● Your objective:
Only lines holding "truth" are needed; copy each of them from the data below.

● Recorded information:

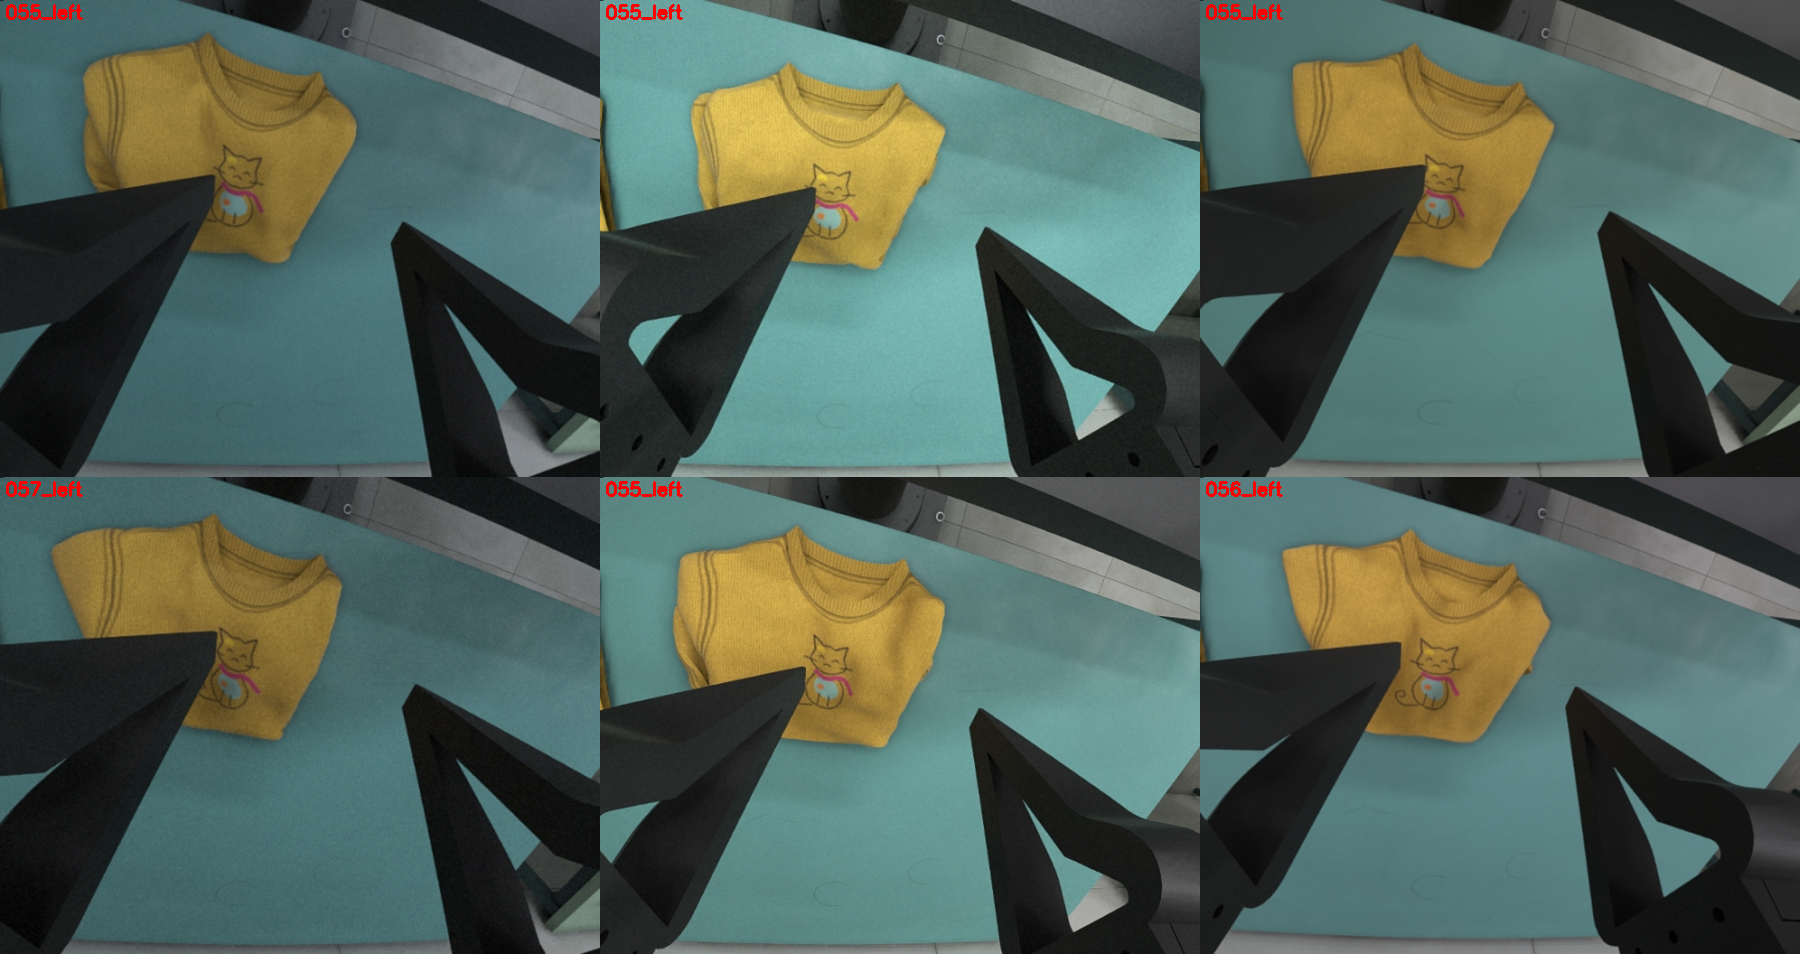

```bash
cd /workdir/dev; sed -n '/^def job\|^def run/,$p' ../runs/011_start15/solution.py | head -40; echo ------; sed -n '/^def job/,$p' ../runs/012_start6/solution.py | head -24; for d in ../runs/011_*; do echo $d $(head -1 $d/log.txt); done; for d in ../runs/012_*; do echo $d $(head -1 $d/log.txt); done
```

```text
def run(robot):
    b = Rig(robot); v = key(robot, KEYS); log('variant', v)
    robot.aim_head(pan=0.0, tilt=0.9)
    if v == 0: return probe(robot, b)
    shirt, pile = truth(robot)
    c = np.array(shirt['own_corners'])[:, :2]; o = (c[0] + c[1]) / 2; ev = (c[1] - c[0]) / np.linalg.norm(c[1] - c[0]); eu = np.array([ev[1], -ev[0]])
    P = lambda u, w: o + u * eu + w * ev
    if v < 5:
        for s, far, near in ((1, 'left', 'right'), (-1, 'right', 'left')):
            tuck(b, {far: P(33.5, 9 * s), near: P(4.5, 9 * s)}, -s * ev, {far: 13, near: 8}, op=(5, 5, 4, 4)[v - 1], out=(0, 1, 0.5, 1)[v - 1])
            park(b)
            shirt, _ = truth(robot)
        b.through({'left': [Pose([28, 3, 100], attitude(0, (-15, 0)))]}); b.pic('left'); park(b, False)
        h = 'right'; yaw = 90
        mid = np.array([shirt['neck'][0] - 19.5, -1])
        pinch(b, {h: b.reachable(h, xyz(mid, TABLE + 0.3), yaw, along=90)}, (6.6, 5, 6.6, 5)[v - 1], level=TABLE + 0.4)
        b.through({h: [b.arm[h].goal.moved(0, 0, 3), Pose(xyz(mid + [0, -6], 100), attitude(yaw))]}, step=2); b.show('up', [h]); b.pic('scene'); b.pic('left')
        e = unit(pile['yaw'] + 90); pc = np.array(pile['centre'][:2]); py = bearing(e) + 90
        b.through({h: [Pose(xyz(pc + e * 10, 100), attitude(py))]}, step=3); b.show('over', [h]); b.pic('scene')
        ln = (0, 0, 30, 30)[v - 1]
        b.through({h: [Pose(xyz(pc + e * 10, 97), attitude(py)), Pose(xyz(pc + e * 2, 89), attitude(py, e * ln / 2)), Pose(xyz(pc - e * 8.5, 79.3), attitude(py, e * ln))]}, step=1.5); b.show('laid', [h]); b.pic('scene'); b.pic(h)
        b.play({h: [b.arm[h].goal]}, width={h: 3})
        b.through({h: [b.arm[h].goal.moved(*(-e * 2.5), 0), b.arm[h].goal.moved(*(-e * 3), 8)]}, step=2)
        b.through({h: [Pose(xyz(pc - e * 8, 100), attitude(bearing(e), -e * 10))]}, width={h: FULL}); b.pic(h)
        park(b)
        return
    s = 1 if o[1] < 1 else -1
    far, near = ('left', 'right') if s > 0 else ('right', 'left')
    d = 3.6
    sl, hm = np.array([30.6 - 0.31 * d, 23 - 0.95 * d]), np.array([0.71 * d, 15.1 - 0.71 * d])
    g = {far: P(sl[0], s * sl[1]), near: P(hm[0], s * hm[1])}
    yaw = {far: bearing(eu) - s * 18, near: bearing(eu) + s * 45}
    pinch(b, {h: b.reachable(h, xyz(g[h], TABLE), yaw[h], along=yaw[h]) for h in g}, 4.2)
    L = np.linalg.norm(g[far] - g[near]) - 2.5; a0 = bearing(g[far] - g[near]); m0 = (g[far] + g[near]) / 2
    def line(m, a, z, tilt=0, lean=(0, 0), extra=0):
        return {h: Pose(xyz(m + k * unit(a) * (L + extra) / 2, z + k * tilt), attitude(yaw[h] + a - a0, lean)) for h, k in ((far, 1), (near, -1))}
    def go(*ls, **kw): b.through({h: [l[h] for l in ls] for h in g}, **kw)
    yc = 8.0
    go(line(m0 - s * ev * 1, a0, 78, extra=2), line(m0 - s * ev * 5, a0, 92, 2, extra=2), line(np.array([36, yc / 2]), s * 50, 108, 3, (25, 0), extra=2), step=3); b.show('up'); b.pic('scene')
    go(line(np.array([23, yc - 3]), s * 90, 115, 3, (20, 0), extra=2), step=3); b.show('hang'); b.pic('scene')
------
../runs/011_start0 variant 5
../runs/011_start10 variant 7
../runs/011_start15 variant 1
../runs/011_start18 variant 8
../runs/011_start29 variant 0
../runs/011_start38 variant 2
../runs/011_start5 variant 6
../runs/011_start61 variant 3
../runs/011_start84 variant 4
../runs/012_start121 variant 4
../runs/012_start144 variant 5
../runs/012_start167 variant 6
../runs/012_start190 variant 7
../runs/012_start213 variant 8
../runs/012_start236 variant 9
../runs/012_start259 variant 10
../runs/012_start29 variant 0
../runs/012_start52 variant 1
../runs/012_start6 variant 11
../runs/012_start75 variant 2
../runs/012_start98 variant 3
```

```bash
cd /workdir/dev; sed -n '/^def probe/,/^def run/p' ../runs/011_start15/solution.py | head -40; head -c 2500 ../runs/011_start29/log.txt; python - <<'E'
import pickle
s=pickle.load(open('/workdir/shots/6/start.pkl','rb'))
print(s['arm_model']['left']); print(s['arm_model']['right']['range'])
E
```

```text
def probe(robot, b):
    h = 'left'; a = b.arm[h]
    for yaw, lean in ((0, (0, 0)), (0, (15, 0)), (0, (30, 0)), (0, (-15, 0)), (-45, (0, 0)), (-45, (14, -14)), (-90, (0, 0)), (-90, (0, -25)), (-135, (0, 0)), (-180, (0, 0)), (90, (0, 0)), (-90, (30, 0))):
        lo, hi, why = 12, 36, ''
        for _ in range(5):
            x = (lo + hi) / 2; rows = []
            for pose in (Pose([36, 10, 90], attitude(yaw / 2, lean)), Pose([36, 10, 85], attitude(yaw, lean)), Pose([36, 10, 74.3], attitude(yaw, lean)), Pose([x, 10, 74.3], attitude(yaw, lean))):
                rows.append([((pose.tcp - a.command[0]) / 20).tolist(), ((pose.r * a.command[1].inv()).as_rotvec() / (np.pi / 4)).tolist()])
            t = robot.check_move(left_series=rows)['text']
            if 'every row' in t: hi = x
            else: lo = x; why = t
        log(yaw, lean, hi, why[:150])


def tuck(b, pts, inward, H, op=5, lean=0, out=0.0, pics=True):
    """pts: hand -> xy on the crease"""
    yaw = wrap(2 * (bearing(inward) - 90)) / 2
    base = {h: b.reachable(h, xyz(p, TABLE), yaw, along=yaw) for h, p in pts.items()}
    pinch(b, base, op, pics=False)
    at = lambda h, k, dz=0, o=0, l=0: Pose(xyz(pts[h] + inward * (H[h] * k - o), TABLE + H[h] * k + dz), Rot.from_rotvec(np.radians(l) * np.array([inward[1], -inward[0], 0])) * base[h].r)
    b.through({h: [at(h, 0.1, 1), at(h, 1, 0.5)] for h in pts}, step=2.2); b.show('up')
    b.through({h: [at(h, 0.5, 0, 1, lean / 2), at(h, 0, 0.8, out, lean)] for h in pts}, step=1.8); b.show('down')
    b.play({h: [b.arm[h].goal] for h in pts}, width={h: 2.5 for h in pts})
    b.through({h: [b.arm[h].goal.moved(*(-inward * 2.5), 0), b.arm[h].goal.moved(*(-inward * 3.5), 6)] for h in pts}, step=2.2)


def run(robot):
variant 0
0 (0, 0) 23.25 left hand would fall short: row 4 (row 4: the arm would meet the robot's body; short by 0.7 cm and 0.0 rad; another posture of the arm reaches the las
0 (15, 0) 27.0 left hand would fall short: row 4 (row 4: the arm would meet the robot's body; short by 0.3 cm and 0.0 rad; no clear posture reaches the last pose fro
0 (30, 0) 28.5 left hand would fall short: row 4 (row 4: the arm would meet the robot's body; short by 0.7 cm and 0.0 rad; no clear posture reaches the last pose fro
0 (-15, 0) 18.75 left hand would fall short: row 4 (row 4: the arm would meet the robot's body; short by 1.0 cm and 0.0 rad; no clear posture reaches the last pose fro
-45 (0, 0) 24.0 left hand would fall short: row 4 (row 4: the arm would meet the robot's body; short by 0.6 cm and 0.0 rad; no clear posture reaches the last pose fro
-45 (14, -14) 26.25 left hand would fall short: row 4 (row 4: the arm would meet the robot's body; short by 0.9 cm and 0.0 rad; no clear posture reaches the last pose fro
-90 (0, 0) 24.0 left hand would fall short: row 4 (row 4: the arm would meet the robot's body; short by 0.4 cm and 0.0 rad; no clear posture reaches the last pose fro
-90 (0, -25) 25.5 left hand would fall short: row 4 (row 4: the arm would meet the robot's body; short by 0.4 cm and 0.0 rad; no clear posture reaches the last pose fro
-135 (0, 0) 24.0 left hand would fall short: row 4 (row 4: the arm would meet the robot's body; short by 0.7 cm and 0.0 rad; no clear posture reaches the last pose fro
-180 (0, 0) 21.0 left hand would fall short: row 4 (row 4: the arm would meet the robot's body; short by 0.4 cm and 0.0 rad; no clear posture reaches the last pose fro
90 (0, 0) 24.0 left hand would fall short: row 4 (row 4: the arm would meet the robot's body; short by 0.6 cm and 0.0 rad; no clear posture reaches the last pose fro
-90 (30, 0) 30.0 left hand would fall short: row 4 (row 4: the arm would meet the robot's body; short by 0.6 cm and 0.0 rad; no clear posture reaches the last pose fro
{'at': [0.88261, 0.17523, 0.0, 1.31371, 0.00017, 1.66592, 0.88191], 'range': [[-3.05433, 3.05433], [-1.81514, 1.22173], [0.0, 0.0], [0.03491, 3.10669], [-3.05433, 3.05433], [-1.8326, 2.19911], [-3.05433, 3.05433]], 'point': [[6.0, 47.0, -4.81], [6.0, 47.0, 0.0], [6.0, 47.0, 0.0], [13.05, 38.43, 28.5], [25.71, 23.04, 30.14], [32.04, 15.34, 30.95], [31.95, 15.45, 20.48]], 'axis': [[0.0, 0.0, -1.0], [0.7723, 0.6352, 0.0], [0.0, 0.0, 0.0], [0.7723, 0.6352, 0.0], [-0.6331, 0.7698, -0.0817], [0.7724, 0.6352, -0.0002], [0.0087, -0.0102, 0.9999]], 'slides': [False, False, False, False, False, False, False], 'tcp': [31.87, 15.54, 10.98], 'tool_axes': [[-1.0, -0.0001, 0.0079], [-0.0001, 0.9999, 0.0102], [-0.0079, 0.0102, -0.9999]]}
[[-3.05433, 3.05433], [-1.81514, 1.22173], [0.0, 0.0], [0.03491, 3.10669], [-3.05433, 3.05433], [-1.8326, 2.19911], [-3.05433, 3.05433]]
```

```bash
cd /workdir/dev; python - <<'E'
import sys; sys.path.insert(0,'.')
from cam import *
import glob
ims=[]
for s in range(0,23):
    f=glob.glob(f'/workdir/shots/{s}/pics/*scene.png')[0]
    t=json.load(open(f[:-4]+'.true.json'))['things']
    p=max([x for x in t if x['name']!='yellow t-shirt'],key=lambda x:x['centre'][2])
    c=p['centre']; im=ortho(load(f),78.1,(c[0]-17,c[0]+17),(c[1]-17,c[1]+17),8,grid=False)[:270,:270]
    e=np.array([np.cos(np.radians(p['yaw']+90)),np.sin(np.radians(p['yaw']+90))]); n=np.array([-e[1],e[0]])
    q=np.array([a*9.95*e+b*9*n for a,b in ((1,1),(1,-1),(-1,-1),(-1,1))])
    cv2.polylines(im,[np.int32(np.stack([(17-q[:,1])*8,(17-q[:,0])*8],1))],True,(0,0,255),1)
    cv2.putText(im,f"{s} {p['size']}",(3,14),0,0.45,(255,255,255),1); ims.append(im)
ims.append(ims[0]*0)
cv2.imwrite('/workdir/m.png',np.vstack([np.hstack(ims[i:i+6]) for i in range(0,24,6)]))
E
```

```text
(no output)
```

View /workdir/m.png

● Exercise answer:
    shirt, pile = truth(robot)
            shirt, _ = truth(robot)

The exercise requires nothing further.